Why do we use $x^{m_1}$ instead of $e^{m_1x}$ for general solutions to Cauchy-Euler equations? When I learned to calculate the general solution to homogeneous linear differential equations, I was told that for say,
$y''-y=0$, the auxiliary equation is $m^2-1=0\implies m^2=1\implies m=\pm 1$ and so the solution is $y=c_1e^{m_1x}+c_2e^{m_2 x}=c_1e^{x}+c_2e^{-x}$.
However, for Cauchy-Euler differential equations, which are linear and are homogeneous, the solutions take the form $y=c_1x^{m_1}+c_2x^{m_2}$.
This is the case for which the auxiliary equation provides two distinct real roots. 
My question is if both the Cauchy-Euler equations and the non-Cauchy-Euler equations are homogeneous and they are both linear, why do one of the solutions involve $e^{m_1x}$ and the other involves just $x^{m_1}$? Why can't I just use $e^{m_ix}$ to find the solution even for the Cauchy-Euler ones?
 A: Tiny answer: because it works (and other things don't). 
Short answer: they are actually the same solutions.

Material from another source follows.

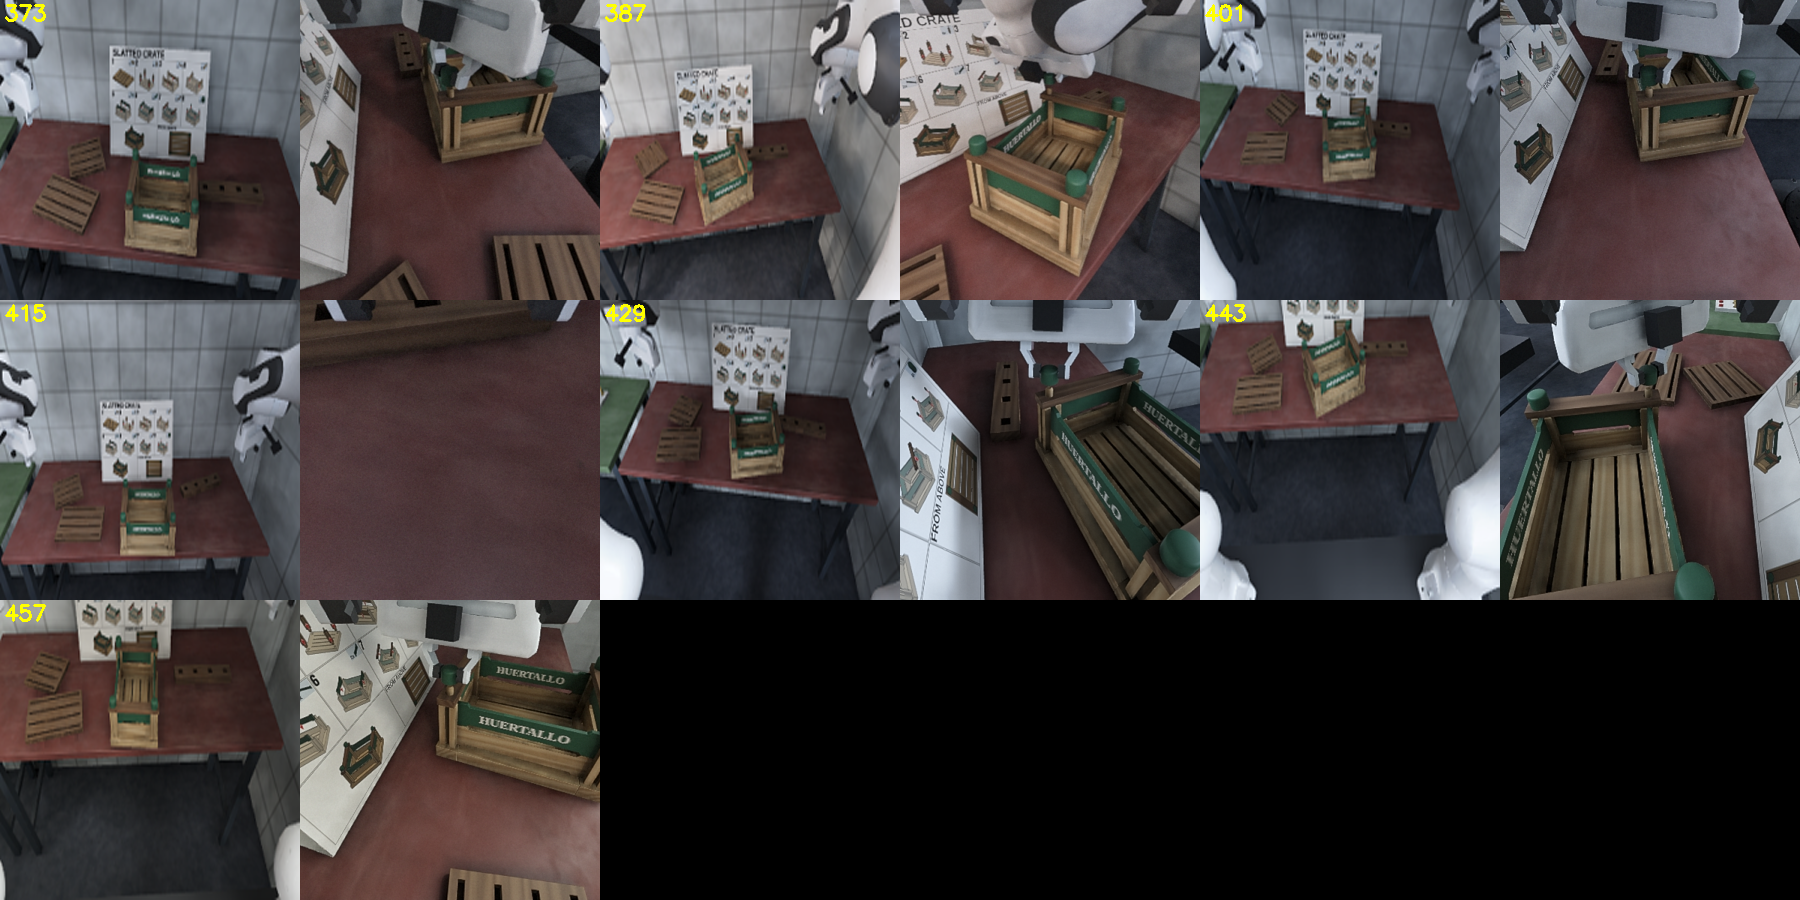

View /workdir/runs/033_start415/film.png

It's just that $x$ that you see in the Cauchy-Euler equation corresponds to $e^x$ in the constant-coefficient equation. The Cauchy-Euler equation is the constant-coefficient equation in disguise. (The disguise being a change of independent variable.)
Long answer: your perception has been shaped by the unbalanced diet of textbook examples, which consists of equations for which certain methods work.  For any randomly chosen linear homogeneous equation of second order, such as
$$ y'' + e^x y' + x y=0 \tag{1}$$
(which I just made up), those methods do not work, even if you try different substitutions for $y$ all day long. We simply cannot describe these solutions (other than $0$)  in terms of functions for which we already have a name.  Unless, of course, you create a new name for the solution - which is what people do (Bessel functions, Airy functions, etc). It seems nobody gave a name to the solutions of (1); you can be first. 
The general situation with differential equations is that no clever substitutions can produce a formula for the solution. There are rare cases when a miracle happens (an explicit solution is obtained); you should appreciate those unique miracles, not expect such occasions to be frequent and uniform.